Das Beständige
Elektrolyse und Hochenergie-Verfahren: Wie Kolloide entstehen
Warum einfache Elektrolyse bei Gold an ihre Grenzen stößt, welche Elemente sich ihr ganz verweigern — und wozu es Hochenergie-Verfahren braucht.
Der klassische Weg: Elektrolyse
Das bekannteste Verfahren ist die Elektrolyse: Zwei Elektroden aus reinem Metall tauchen in destilliertes Wasser, eine Spannung liegt an, und feinste Teilchen lösen sich von den Elektroden ins Wasser. Für Silber funktioniert dieser Weg ordentlich — in etwa zwanzig Minuten entstehen zehn ppm. Bei Gold aber wird die Geduld zur Qual: Zehn bis zwölf Stunden für weniger als ein ppm sind typisch. Hohe Konzentrationen sind auf diesem Weg praktisch nicht zu erreichen.

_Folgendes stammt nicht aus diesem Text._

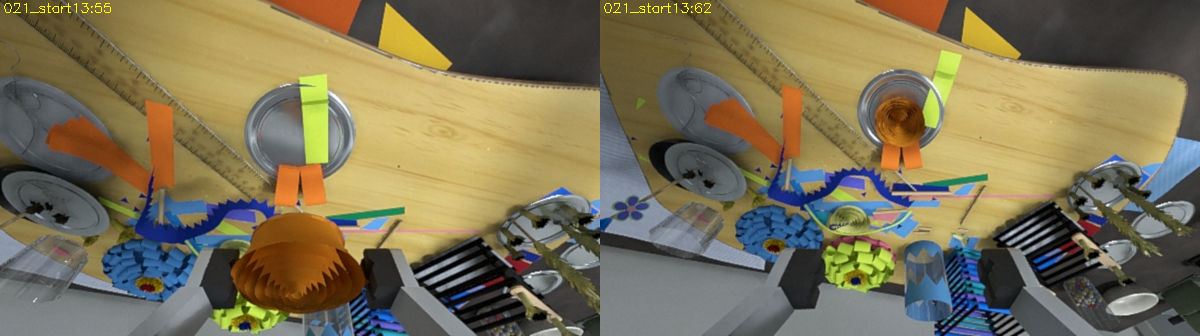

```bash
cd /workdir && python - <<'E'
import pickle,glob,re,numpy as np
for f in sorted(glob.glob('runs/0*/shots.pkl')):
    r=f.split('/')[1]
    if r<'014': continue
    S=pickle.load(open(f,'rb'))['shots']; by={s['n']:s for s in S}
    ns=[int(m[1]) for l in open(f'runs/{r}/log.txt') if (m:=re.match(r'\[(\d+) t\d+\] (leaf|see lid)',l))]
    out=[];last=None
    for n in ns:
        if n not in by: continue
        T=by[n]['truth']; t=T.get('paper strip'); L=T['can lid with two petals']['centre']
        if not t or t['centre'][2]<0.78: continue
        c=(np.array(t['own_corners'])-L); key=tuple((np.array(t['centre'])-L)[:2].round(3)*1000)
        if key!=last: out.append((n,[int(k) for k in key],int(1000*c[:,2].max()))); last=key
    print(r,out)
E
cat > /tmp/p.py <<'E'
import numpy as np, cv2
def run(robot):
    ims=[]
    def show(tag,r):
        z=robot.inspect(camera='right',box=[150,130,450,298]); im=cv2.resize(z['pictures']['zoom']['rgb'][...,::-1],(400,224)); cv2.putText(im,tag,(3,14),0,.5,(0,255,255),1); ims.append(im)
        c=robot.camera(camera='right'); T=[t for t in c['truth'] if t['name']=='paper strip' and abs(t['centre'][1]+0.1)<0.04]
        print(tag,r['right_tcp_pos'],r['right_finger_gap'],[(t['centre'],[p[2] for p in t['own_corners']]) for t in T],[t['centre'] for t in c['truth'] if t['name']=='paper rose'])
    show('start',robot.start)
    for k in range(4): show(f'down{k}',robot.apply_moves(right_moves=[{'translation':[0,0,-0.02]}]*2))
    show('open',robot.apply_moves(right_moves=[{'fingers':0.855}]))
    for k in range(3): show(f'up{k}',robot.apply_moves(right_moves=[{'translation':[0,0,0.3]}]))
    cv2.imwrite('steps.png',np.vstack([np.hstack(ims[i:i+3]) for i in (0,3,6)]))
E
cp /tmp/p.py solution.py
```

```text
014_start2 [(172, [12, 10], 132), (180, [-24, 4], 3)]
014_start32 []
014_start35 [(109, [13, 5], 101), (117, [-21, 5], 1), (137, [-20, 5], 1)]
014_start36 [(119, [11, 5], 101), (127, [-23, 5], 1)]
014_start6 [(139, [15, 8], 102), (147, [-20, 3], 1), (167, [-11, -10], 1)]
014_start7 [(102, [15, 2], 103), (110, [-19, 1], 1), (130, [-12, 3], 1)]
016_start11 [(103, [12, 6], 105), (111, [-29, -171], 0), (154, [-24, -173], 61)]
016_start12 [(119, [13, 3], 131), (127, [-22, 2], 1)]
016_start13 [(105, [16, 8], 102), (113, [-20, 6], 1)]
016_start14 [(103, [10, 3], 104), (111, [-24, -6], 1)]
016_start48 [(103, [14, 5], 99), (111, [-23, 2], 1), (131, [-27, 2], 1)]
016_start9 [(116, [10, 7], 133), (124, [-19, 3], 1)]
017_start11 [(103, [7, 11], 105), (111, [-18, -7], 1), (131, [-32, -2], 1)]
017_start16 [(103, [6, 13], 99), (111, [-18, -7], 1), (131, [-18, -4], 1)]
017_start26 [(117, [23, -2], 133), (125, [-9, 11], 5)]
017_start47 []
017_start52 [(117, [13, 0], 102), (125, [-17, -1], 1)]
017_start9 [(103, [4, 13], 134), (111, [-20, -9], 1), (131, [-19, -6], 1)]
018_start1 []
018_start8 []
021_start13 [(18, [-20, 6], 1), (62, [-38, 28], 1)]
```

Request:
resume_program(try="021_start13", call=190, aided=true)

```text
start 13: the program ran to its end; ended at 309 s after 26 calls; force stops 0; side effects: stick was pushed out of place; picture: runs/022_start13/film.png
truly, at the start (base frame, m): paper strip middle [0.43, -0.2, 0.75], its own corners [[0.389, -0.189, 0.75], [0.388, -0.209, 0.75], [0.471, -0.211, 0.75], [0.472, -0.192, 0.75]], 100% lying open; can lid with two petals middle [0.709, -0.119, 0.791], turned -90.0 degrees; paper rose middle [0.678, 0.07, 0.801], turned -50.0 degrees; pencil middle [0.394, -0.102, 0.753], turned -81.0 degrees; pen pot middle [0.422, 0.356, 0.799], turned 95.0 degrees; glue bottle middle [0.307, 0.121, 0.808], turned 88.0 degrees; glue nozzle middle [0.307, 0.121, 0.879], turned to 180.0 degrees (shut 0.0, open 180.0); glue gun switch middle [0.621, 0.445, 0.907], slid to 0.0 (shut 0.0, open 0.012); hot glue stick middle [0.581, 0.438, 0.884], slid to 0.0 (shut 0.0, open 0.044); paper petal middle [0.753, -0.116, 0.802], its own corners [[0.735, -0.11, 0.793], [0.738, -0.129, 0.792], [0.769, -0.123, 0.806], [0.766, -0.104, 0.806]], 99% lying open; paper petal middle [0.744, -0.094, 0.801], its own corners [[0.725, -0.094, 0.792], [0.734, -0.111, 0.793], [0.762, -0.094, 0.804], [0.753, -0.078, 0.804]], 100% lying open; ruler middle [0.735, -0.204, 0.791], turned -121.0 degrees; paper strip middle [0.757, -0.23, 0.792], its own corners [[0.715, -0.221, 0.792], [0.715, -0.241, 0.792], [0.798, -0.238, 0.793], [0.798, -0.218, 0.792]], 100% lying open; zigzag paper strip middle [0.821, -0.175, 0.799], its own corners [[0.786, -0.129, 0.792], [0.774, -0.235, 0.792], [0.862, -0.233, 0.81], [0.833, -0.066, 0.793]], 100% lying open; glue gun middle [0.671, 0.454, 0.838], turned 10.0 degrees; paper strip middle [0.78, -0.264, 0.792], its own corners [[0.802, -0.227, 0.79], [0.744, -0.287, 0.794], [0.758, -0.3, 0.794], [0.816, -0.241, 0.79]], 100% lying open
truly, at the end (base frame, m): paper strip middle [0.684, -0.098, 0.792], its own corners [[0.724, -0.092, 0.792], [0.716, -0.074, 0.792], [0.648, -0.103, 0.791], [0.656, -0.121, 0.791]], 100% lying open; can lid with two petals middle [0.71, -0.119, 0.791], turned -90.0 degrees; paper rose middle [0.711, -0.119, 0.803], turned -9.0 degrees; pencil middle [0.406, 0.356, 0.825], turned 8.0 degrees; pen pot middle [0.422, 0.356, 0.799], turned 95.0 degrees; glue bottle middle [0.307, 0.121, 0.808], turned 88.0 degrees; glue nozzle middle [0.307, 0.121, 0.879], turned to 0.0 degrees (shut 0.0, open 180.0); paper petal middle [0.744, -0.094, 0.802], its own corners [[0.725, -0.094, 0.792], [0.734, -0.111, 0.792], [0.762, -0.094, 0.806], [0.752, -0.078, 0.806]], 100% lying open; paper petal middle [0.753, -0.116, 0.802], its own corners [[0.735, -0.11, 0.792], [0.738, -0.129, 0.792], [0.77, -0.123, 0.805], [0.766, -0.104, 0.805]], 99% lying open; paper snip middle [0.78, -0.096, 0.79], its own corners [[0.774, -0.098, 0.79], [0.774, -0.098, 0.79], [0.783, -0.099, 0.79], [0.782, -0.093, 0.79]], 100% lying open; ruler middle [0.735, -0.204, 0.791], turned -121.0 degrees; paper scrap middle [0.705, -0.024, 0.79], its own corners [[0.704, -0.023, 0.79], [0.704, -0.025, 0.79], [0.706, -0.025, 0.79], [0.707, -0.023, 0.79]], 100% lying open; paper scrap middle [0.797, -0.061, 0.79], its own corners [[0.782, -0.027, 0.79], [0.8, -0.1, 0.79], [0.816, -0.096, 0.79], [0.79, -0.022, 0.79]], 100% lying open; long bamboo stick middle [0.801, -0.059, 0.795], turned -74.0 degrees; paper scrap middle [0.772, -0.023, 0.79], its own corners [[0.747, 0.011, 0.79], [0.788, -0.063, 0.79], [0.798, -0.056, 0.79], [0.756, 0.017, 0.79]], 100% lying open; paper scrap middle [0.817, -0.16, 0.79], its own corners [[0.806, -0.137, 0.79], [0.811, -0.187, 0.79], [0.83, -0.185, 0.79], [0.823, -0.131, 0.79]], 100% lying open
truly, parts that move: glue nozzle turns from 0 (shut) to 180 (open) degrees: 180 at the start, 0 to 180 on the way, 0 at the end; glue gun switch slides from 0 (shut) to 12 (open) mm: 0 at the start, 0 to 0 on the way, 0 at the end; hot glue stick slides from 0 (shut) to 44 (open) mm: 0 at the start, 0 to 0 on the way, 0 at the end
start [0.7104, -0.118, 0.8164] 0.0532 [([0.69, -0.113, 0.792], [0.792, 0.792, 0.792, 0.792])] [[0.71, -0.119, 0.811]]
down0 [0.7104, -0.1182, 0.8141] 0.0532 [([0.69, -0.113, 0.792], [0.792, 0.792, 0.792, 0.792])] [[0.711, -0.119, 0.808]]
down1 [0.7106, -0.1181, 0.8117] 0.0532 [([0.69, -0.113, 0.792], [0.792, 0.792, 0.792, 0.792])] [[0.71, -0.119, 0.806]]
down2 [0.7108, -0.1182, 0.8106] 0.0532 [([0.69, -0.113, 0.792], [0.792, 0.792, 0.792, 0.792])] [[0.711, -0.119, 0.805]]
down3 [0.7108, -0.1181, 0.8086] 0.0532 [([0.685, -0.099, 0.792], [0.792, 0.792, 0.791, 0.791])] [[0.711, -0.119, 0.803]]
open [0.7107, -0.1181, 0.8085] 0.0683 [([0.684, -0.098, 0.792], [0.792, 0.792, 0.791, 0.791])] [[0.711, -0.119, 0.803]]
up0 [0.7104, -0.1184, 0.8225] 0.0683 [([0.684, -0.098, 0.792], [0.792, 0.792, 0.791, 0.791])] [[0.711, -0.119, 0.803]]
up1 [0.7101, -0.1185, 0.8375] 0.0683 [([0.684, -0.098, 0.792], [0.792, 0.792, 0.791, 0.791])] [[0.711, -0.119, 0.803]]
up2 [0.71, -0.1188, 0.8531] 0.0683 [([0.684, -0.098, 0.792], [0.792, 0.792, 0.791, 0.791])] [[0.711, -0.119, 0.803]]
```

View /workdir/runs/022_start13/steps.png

Und manche Elemente verweigern sich der Elektrolyse ganz: Halbmetalle wie Bor und Silizium leiten den Strom kaum, Kohlenstoff ist auf diesem Weg überhaupt nicht kolloidierbar, Hochschmelzer wie Tantal, Iridium oder Molybdän geben ihre Teilchen nicht her, und Platin gilt unter Elektrolyseuren als nahezu aussichtslos. Hinzu kommt das Grundproblem des mechanischen Abriebs: Ein großer Teil dessen, was sich dabei löst, sind keine Kolloide, sondern nackte Metall-Ionen — instabile Teilchen, die beim ersten Kontakt mit Säuren oder Salzen ausflocken, bei Silber etwa zu Silberchlorid.
Der Weg der hohen Energie
Wo die Elektrolyse endet, beginnen die Hochenergie-Verfahren. Ihr Prinzip ist ein grundlegend anderes: Zwischen hochreinen Elektroden zündet unter Wasser ein Plasma-Lichtbogen mit mehreren tausend Volt. Das Metall wird nicht abgerieben, sondern augenblicklich verdampft — und kondensiert im kalten, zuvor verwirbelten Trägerwasser zu feinsten Partikeln von teils nur wenigen Dutzend Atomen. Die gewaltige Plasma-Energie lädt die Teilchen dabei stark und gleichsinnig auf: Sie stoßen einander dauerhaft ab und bleiben stabil in der Schwebe.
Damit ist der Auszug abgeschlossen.